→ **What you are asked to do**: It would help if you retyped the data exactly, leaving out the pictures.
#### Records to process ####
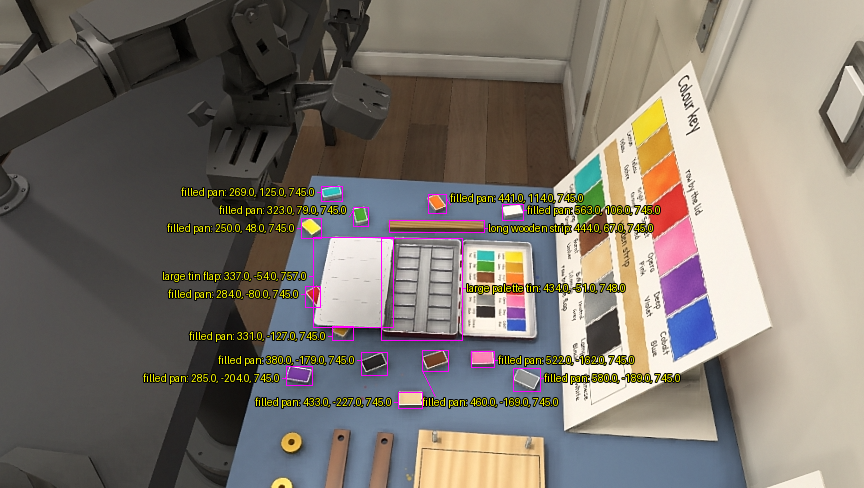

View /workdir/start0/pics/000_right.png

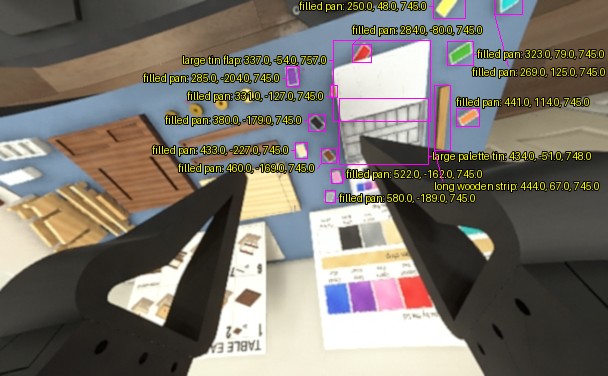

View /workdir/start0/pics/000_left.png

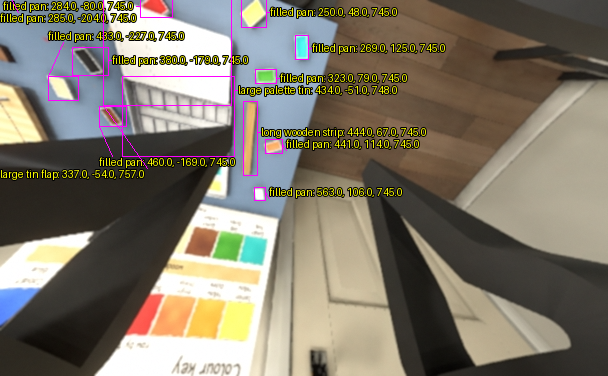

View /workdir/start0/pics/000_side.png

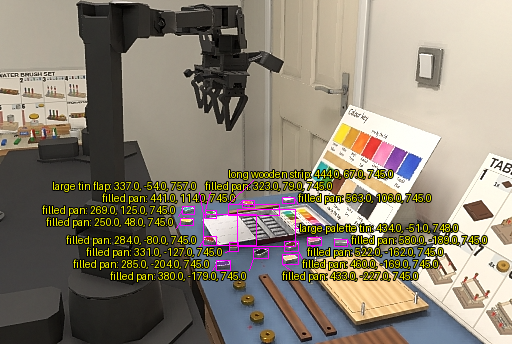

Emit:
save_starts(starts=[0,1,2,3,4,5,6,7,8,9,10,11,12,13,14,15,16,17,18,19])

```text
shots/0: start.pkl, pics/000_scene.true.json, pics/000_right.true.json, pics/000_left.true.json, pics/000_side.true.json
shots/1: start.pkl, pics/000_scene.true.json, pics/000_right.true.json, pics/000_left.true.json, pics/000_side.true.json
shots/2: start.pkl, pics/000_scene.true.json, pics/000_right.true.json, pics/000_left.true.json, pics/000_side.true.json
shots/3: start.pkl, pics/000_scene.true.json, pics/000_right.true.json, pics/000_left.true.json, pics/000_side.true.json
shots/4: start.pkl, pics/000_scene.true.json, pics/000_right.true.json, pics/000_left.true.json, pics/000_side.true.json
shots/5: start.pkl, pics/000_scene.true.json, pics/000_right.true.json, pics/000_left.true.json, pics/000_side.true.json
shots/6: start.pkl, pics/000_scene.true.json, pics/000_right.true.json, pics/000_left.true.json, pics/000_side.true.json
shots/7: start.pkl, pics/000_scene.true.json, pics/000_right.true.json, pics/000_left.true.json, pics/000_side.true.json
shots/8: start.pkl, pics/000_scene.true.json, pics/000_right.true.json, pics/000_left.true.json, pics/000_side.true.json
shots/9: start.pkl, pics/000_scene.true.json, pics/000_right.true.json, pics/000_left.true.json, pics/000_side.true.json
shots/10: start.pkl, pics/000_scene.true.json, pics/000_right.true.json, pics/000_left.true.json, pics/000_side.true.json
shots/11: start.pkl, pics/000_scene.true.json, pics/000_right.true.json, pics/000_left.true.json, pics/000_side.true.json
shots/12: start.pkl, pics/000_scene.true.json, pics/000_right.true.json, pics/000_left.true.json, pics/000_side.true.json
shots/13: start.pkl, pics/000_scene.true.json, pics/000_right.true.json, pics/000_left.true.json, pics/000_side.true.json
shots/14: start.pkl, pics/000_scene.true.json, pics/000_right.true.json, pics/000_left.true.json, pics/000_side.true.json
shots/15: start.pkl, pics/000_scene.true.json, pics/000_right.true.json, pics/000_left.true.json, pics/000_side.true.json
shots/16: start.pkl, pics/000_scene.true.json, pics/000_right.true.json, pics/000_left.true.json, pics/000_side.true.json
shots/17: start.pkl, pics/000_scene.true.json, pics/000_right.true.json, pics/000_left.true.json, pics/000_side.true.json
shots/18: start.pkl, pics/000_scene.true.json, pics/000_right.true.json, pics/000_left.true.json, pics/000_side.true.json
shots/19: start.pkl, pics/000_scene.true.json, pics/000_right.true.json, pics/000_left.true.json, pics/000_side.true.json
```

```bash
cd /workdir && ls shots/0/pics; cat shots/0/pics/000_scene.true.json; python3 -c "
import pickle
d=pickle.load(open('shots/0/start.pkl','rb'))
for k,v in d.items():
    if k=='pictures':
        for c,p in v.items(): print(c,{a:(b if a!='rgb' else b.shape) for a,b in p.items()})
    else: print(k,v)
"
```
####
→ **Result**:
View /workdir/start0/pics/000_right.png


View /workdir/start0/pics/000_left.png


View /workdir/start0/pics/000_side.png


Emit:
save_starts(starts=[0,1,2,3,4,5,6,7,8,9,10,11,12,13,14,15,16,17,18,19])

```text
shots/0: start.pkl, pics/000_scene.true.json, pics/000_right.true.json, pics/000_left.true.json, pics/000_side.true.json
shots/1: start.pkl, pics/000_scene.true.json, pics/000_right.true.json, pics/000_left.true.json, pics/000_side.true.json
shots/2: start.pkl, pics/000_scene.true.json, pics/000_right.true.json, pics/000_left.true.json, pics/000_side.true.json
shots/3: start.pkl, pics/000_scene.true.json, pics/000_right.true.json, pics/000_left.true.json, pics/000_side.true.json
shots/4: start.pkl, pics/000_scene.true.json, pics/000_right.true.json, pics/000_left.true.json, pics/000_side.true.json
shots/5: start.pkl, pics/000_scene.true.json, pics/000_right.true.json, pics/000_left.true.json, pics/000_side.true.json
shots/6: start.pkl, pics/000_scene.true.json, pics/000_right.true.json, pics/000_left.true.json, pics/000_side.true.json
shots/7: start.pkl, pics/000_scene.true.json, pics/000_right.true.json, pics/000_left.true.json, pics/000_side.true.json
shots/8: start.pkl, pics/000_scene.true.json, pics/000_right.true.json, pics/000_left.true.json, pics/000_side.true.json
shots/9: start.pkl, pics/000_scene.true.json, pics/000_right.true.json, pics/000_left.true.json, pics/000_side.true.json
shots/10: start.pkl, pics/000_scene.true.json, pics/000_right.true.json, pics/000_left.true.json, pics/000_side.true.json
shots/11: start.pkl, pics/000_scene.true.json, pics/000_right.true.json, pics/000_left.true.json, pics/000_side.true.json
shots/12: start.pkl, pics/000_scene.true.json, pics/000_right.true.json, pics/000_left.true.json, pics/000_side.true.json
shots/13: start.pkl, pics/000_scene.true.json, pics/000_right.true.json, pics/000_left.true.json, pics/000_side.true.json
shots/14: start.pkl, pics/000_scene.true.json, pics/000_right.true.json, pics/000_left.true.json, pics/000_side.true.json
shots/15: start.pkl, pics/000_scene.true.json, pics/000_right.true.json, pics/000_left.true.json, pics/000_side.true.json
shots/16: start.pkl, pics/000_scene.true.json, pics/000_right.true.json, pics/000_left.true.json, pics/000_side.true.json
shots/17: start.pkl, pics/000_scene.true.json, pics/000_right.true.json, pics/000_left.true.json, pics/000_side.true.json
shots/18: start.pkl, pics/000_scene.true.json, pics/000_right.true.json, pics/000_left.true.json, pics/000_side.true.json
shots/19: start.pkl, pics/000_scene.true.json, pics/000_right.true.json, pics/000_left.true.json, pics/000_side.true.json
```

```bash
cd /workdir && ls shots/0/pics; cat shots/0/pics/000_scene.true.json; python3 -c "
import pickle
d=pickle.load(open('shots/0/start.pkl','rb'))
for k,v in d.items():
    if k=='pictures':
        for c,p in v.items(): print(c,{a:(b if a!='rgb' else b.shape) for a,b in p.items()})
    else: print(k,v)
"
```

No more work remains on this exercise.